Se terminó
"El equipo dirigido por César Farías no pudo marcar y se quedó en octavos de final. (Foto. APG)"
(Por Mauricio Céspedes).- El sueño de la Copa Libertadores terminó para The Strongest, que lo buscó y luchó hasta el final en La Fortaleza, pero al final cayó por 1-0 frente a Lanús. Comenzando desde la primera fase previa, el Tigre hizo números sobresalientes en esta edición y de doce partidos sólo perdió dos, pero en esta llave no sacó ventaja en el Hernando Siles y eso restó a la hora de buscar la clasificación a los cuartos de final.

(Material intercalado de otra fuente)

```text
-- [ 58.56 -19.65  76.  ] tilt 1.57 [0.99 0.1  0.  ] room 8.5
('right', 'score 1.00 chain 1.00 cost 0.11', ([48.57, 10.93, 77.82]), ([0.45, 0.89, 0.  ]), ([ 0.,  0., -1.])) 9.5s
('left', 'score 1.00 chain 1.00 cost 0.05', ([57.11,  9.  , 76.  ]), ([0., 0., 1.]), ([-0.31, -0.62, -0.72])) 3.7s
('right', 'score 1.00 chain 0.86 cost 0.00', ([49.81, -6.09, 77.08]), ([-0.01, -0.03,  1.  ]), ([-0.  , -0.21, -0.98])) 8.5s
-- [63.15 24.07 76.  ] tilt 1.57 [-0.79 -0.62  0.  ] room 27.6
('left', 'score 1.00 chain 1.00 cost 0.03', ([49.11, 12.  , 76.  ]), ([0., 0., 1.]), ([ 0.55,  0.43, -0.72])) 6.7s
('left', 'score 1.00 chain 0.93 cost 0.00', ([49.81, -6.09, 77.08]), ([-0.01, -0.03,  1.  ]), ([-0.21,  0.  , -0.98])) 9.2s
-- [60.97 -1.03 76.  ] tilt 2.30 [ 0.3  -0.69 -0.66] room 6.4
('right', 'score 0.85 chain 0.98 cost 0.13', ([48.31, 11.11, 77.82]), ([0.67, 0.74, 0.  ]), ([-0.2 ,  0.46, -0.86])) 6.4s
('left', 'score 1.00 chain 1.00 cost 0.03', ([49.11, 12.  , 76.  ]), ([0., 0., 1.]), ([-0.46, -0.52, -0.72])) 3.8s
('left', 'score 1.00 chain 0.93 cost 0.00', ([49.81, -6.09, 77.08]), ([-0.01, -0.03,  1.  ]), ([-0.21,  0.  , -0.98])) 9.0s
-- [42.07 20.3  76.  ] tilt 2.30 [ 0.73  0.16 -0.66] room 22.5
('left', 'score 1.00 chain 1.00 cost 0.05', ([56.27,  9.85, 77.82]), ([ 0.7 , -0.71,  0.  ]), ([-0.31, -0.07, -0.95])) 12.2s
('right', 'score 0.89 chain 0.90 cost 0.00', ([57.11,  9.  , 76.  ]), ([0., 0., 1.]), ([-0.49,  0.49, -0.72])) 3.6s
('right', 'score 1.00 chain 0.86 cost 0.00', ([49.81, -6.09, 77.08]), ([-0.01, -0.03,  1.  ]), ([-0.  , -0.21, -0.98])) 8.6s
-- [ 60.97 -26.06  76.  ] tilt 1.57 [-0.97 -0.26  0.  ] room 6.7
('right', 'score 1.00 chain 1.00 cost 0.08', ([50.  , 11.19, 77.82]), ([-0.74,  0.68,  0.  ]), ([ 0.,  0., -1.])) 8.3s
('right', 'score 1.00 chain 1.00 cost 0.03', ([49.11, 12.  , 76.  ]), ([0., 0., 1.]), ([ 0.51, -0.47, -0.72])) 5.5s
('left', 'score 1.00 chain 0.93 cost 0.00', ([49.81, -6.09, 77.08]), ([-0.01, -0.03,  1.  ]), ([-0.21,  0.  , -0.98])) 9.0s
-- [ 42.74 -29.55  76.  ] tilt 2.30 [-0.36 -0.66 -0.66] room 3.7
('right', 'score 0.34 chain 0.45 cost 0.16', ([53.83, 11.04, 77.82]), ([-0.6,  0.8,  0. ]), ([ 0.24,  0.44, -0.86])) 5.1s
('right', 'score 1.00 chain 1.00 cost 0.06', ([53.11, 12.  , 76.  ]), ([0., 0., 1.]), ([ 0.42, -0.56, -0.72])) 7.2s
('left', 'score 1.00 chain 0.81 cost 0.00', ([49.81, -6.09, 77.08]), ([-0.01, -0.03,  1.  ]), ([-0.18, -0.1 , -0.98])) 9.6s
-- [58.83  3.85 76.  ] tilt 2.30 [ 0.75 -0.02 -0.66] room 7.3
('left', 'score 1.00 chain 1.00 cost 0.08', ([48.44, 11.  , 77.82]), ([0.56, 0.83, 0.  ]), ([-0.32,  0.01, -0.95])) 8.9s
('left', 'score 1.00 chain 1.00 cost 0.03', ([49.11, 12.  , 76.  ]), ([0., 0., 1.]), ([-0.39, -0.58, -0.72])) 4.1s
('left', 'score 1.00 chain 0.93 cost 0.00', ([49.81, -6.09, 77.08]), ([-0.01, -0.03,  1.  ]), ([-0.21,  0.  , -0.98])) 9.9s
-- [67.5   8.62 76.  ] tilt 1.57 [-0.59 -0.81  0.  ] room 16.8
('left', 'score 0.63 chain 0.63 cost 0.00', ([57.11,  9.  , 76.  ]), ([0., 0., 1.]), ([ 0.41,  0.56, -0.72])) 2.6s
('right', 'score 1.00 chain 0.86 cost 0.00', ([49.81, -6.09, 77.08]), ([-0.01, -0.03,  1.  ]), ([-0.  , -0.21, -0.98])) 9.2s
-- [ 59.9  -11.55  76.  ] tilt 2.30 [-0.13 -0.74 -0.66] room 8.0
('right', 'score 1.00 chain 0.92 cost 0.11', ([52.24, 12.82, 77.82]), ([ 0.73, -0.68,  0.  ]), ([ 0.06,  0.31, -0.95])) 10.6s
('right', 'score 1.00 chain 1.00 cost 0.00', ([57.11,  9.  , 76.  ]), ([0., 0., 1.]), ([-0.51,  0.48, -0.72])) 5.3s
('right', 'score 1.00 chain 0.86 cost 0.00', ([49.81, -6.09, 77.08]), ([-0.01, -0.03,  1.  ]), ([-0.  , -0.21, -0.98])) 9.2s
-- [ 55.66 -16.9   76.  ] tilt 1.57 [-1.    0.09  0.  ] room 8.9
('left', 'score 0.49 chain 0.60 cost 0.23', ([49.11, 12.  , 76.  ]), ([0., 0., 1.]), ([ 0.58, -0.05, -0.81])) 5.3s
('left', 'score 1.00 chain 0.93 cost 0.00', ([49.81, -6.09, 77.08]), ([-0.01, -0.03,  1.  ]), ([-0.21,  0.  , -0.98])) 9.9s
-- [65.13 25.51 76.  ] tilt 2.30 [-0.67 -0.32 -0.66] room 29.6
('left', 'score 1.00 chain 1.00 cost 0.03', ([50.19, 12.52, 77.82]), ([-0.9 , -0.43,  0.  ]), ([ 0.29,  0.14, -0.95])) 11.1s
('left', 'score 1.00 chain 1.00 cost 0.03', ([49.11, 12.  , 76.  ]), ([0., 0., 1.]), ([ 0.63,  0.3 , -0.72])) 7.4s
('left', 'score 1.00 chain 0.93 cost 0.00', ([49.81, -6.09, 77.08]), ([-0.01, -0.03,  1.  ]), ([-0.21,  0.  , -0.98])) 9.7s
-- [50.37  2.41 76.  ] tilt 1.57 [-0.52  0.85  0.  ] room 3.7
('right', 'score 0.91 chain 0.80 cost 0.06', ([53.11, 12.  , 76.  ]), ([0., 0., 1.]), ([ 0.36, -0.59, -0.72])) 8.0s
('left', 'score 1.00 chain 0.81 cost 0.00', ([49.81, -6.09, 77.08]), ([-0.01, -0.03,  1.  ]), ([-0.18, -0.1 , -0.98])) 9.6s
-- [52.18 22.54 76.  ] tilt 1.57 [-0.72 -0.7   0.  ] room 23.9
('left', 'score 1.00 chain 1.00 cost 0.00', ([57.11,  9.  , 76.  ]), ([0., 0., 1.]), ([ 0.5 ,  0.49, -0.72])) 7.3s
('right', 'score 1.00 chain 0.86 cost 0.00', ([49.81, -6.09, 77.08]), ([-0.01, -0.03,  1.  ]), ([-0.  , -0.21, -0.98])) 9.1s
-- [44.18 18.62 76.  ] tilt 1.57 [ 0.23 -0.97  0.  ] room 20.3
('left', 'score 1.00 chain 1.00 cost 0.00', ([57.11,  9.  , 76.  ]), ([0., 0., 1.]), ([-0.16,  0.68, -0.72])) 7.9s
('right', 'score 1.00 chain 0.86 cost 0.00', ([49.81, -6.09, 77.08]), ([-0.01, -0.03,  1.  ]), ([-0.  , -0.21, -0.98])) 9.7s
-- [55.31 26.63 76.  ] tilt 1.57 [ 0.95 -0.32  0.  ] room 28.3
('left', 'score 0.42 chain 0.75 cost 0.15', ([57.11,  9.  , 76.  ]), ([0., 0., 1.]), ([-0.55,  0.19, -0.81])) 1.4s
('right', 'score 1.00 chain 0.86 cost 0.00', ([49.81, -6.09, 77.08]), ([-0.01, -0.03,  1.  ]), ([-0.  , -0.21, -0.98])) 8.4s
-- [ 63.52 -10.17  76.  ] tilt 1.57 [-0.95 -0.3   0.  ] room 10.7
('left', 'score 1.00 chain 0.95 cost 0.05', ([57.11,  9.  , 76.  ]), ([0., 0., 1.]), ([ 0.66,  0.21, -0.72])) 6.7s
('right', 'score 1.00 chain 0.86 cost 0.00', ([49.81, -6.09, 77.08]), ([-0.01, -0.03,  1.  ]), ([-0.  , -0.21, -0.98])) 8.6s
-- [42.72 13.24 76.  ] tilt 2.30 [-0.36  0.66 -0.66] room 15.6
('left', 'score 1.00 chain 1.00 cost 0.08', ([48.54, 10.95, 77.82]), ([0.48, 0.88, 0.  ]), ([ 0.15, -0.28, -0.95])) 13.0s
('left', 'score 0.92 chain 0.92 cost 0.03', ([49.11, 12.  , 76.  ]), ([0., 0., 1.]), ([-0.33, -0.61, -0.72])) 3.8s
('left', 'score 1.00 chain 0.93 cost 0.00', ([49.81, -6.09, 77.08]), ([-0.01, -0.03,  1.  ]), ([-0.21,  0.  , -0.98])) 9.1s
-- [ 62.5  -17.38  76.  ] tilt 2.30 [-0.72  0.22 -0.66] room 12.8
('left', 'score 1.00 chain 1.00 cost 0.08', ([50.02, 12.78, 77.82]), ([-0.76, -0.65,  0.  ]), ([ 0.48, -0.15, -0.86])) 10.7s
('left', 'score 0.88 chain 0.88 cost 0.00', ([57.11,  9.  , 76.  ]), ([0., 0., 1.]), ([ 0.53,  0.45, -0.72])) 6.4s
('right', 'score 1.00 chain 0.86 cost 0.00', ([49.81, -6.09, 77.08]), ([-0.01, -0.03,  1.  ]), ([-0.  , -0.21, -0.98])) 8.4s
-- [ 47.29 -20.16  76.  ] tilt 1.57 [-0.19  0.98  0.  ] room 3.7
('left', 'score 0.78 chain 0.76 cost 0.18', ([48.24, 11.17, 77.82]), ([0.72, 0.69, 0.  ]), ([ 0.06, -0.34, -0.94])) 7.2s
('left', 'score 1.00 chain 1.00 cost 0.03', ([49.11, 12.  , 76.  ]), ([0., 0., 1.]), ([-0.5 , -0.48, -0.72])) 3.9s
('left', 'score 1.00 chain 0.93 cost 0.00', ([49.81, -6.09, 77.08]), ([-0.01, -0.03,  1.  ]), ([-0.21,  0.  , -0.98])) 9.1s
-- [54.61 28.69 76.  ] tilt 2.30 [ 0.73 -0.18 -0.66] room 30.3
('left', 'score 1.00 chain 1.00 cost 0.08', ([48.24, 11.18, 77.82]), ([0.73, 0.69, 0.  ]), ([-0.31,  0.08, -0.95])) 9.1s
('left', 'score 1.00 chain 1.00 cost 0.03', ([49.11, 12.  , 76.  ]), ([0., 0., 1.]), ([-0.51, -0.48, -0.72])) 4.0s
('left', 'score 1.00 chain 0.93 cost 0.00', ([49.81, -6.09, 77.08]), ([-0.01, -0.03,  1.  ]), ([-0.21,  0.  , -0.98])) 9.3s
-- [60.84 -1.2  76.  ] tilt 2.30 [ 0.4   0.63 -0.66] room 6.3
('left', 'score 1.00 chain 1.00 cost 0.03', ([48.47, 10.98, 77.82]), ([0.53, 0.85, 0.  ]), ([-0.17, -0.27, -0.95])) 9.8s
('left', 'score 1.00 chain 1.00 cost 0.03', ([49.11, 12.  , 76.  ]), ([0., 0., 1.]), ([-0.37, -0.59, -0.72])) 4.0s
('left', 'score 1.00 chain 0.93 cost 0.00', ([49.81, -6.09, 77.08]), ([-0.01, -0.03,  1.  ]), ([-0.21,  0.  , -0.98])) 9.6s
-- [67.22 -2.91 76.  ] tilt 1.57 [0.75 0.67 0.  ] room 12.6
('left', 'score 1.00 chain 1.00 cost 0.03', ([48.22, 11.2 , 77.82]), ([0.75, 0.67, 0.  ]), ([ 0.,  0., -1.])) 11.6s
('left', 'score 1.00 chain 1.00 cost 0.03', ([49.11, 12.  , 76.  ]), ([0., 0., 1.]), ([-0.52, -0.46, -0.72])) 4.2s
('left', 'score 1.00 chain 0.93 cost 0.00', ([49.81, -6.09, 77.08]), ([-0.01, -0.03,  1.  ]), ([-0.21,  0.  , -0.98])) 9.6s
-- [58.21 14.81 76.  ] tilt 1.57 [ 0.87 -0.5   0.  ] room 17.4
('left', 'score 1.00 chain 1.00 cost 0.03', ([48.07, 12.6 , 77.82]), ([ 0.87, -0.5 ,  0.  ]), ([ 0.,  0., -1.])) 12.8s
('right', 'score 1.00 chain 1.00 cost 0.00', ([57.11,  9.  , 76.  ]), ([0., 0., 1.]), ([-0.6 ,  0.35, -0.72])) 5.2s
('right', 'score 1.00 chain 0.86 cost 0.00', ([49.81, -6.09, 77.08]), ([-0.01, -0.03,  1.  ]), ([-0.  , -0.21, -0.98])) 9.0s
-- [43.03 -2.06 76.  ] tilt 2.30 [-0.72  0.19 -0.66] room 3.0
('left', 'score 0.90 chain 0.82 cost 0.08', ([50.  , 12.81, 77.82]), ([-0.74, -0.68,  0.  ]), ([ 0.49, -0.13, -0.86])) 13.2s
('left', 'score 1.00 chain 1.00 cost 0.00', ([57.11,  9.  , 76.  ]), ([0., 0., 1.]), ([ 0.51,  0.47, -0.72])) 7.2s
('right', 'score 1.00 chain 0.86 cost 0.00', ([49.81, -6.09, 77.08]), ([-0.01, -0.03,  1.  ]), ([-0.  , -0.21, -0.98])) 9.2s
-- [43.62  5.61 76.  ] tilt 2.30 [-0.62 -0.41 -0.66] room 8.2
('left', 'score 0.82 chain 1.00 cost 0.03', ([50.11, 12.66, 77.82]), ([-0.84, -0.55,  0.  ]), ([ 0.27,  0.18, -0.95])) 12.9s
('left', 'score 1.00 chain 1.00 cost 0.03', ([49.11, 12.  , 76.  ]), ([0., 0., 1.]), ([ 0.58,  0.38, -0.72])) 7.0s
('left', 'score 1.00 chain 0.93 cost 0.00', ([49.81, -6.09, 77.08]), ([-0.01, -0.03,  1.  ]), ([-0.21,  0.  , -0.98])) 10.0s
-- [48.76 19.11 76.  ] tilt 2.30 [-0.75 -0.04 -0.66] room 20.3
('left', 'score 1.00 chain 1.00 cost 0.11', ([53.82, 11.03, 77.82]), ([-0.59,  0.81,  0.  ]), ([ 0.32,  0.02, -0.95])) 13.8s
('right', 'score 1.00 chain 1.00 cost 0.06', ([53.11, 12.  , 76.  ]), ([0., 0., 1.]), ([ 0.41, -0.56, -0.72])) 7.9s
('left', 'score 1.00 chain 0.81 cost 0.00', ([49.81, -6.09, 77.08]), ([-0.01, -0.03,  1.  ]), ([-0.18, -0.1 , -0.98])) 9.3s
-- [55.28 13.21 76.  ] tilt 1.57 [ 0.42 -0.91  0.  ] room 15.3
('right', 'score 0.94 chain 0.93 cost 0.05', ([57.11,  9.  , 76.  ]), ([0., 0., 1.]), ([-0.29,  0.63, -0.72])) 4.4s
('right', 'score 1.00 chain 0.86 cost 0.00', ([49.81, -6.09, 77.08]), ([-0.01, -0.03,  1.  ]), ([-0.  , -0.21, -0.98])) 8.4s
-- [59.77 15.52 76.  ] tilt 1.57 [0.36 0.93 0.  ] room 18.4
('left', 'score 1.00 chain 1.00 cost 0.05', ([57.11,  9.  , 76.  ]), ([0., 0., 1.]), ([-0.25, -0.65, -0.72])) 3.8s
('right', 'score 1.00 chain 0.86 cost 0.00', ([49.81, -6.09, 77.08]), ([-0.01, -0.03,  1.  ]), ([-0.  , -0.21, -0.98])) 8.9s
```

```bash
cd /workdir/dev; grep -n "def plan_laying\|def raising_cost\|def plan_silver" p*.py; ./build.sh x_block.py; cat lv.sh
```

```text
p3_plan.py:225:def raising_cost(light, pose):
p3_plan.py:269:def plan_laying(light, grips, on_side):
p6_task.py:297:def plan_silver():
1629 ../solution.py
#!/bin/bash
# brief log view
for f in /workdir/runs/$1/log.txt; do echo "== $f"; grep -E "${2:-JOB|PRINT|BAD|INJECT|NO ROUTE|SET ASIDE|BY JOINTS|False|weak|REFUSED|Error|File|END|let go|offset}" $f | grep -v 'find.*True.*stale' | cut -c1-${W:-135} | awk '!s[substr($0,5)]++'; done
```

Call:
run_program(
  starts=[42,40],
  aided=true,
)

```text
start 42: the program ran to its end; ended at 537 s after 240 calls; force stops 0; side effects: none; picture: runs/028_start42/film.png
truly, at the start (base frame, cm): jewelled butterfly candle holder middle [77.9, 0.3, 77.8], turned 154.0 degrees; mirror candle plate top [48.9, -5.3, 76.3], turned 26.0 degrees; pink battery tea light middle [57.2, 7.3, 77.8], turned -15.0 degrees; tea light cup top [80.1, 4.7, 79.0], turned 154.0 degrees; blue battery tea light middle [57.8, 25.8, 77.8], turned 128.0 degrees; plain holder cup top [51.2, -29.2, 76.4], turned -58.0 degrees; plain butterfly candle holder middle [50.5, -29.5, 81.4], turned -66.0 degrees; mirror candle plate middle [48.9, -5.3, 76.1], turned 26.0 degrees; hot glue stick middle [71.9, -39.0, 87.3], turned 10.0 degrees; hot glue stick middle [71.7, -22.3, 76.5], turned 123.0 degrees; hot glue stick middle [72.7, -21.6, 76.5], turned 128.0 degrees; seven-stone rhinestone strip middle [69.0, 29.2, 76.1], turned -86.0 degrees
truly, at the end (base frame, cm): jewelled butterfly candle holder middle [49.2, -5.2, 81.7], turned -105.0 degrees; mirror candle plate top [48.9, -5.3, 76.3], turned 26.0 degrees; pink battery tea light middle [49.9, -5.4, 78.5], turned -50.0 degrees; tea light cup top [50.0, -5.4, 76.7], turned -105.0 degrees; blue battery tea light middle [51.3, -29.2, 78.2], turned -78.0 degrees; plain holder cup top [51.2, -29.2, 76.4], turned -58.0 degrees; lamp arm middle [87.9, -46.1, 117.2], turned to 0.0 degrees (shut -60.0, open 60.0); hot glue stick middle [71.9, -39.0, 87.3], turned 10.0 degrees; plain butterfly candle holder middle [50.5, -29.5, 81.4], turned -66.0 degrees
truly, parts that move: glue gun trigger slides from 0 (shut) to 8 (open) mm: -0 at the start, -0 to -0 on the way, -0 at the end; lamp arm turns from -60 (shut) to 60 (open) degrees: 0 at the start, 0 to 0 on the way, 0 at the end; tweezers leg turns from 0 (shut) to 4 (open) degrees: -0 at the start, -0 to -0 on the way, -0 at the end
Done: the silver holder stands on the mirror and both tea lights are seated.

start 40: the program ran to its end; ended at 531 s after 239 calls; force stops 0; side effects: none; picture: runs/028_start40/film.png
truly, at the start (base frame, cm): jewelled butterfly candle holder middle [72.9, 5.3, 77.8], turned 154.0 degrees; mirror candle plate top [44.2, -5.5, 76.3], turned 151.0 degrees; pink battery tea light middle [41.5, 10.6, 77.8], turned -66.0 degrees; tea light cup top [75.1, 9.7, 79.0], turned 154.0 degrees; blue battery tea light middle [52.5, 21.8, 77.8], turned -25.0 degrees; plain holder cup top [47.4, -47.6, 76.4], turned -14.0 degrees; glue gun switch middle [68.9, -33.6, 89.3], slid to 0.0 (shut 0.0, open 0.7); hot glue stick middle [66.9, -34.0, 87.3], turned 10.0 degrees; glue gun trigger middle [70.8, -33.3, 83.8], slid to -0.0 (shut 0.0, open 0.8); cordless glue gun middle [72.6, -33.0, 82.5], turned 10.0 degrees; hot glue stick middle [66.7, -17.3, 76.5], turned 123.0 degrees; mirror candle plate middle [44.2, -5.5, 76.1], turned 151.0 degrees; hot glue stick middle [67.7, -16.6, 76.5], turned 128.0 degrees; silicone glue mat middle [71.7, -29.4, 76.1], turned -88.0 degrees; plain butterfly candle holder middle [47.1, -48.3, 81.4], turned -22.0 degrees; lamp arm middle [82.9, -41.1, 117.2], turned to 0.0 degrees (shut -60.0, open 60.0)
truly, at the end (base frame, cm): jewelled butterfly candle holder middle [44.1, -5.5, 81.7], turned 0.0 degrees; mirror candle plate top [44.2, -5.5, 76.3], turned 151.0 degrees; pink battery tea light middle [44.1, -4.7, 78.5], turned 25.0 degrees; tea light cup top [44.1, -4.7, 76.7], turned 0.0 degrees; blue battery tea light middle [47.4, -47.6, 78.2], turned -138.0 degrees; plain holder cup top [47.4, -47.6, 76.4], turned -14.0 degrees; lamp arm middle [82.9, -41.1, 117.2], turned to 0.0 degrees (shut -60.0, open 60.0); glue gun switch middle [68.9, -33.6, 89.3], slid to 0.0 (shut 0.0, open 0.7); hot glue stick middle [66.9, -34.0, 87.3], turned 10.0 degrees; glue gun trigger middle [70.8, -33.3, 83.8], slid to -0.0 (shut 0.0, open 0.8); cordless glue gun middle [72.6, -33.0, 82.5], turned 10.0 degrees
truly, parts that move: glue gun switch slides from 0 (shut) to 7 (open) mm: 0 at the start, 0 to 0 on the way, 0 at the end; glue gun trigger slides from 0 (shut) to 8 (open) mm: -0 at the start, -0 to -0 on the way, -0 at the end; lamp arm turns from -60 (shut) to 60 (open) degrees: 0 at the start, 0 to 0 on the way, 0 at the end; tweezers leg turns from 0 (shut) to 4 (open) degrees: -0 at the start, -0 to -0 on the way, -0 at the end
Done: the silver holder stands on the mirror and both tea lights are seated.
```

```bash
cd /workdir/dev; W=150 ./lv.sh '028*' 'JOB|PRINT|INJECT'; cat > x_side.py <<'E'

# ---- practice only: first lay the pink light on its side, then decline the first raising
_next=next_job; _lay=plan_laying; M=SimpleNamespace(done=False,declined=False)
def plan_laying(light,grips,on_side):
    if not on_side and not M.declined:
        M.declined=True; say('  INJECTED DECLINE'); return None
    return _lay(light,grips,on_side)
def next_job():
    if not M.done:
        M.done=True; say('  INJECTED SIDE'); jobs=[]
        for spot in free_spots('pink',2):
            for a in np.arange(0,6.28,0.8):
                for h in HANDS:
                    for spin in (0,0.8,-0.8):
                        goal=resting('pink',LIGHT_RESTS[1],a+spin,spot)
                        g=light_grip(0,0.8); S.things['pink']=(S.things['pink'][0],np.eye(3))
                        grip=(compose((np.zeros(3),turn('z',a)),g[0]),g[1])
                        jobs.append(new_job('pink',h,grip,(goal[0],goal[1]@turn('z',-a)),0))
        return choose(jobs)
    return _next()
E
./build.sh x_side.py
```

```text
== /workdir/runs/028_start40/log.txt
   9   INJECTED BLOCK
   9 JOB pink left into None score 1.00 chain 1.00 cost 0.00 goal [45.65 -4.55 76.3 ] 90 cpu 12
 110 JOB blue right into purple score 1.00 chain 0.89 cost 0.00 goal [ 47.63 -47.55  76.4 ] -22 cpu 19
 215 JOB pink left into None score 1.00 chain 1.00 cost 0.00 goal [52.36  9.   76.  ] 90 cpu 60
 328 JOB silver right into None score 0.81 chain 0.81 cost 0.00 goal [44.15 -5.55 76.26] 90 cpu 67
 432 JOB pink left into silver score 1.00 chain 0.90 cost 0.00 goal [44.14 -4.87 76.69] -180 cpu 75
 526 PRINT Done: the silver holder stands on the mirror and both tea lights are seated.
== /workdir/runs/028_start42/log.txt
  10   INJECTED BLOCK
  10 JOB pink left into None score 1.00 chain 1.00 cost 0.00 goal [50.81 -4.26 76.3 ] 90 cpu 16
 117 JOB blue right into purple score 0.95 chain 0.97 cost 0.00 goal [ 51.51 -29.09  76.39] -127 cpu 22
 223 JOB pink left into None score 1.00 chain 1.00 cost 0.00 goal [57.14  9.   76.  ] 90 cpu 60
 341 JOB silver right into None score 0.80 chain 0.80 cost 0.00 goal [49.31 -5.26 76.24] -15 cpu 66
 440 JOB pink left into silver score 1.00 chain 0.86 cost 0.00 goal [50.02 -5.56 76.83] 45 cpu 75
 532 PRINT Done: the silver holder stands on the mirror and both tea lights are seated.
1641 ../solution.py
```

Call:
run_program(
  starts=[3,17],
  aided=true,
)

El conjunto atigrado fue a Buenos Aires con la obligación de marcar un gol debido al empate a uno de la ida, ante un equipo que llegaba sin ritmo de competencia pero con el mejor onceno a disposición. Por su lado, el gualdinegro había encontrado la calma y había superado los problemas extra-futbolísticos para concentrarse netamente en los 90 minutos. César Farías mandó a la cancha a: Vaca; Diego Bejarano, Maldonado, Marteli y Marvin Bejarano; Wayar, Castro y Jara; Escobar, Chumacero y Alonso.
Fue una primera parte donde el Tigre se enfocó en mantener el cero en el arco propio. Lanús causó sobresaltos, sobretodo con un remate al travesaño de Román Martínez y un gol anulado justamente a Lautaro Acosta. El visitante tuvo algún acercamiento comandado por Pablo Escobar pero no encontró la mejor manera de resolver las jugadas. El primer objetivo se cumplía, estar a un gol de la clasificación.
El segundo tiempo The Strongest mejoró y se adelantó en el campo, ante la necesidad de convertir. La posesión fue aurinegra, las chances empezaron a aparecer pero fallaba el pase o puntada final. Alonso generó un par de situaciones claras, Castro ensayó un buen remate de larga distancia que sacó Andrada y el tanto no llegaba. Con un equipo adelantado, Lanús encontró el gol del triunfo con Sand a los 84', que solo tuvo que empujar un dos contra uno ante Vaca. Una situación increíble de un córner donde el esférico no quiso ingresar y un tiro libre desperdiciado en el último minuto sellaron la derrota.
Mucho análisis se debe hacer a partir de la eliminación, obviamente con cabeza fría y sin pedir salidas por doquier por la rabia de haber quedado afuera. Se deben definir los puntos clave para lo que se viene en el futuro, y marcar un nuevo inicio hacia algo mejor.